As the author of the blog you respond to, I am very happy with your post, because you proof the point I made in my original post.

Your proposed solution for medical transactions has the same privacy properties and the main difference it that you put the burden on each and every service provider, wheres eID offers this out-of-the-box.

> One solution would be to create clearinghouses where all service providers collectively forward some information about the access logs

The privacy concern you have with respect to eID also apply to this solution! Again you have a third party that can see all your transactions, in this case a clearinghouse. I am happy that you agree that this is required in an network of thousands of (e.g. medical) applications.

> using one clearinghouse per company.

This is, in fact, the solution we envision in eID and it is enabled by default.

> Alternatively, delegated rights are not stored as attributes in credentials, but instead a separate (…) for attributes that are highly dynamic (and therefore a burden for users to obtain offline each and every time).

You are describing the claims provider (machtigingenregister) in eID here! Works exactly the same and only after user consent.

> Here different identity providers (…) to create fall back mechanisms in case one of the containers is lost or broken.

The strong point of eRecognition is that it is technology agnostic. If the card I use for logging in turns out to be insecure (remember OV Chipcard?) I have alternative technologies available in the same infrastructure.
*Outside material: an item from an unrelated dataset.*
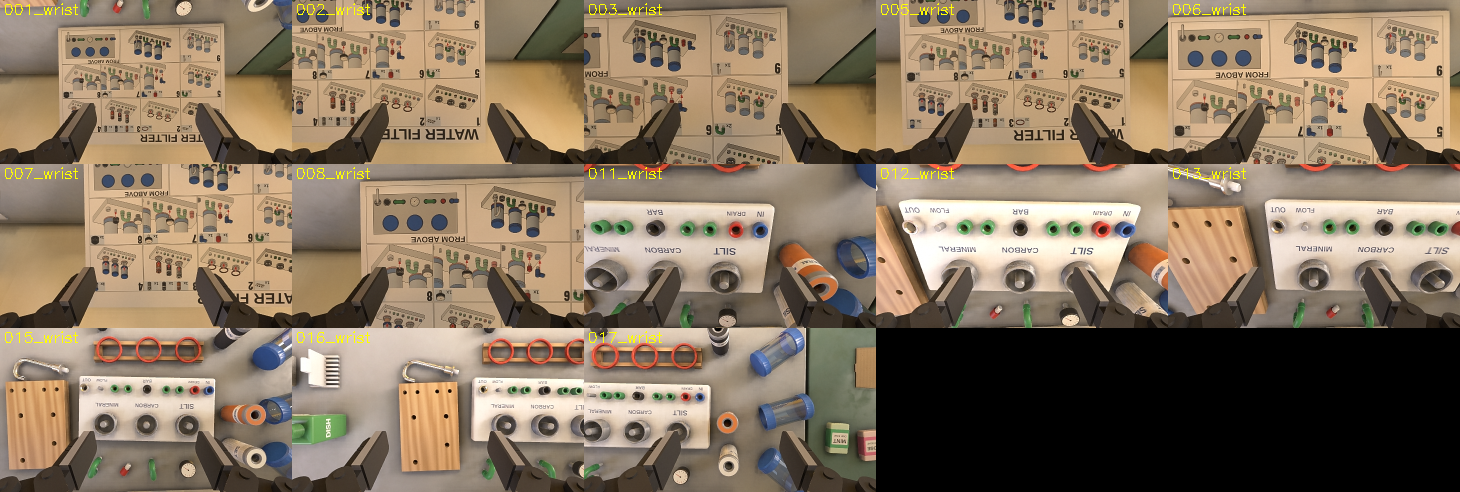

Again, I do not see how your solution and eID are competing technologies. eID should not be used for the problem domain you want to use IRMA for and vice versa. I know that eID is claiming that eID should be used for 18+, but I disagree. There is no one size fits all.

Martijn

admin
, 2015-02-18 15:46:15
(reply)

Dear Martijn,

Interesting. I would actually argue exactly the opposite, namely that I disprove the point you make in your post, and instead show that ABCs protect privacy better than eRecognition, and that in fact ABCs can be used for all the scenario’s that you claim it cannot be used for.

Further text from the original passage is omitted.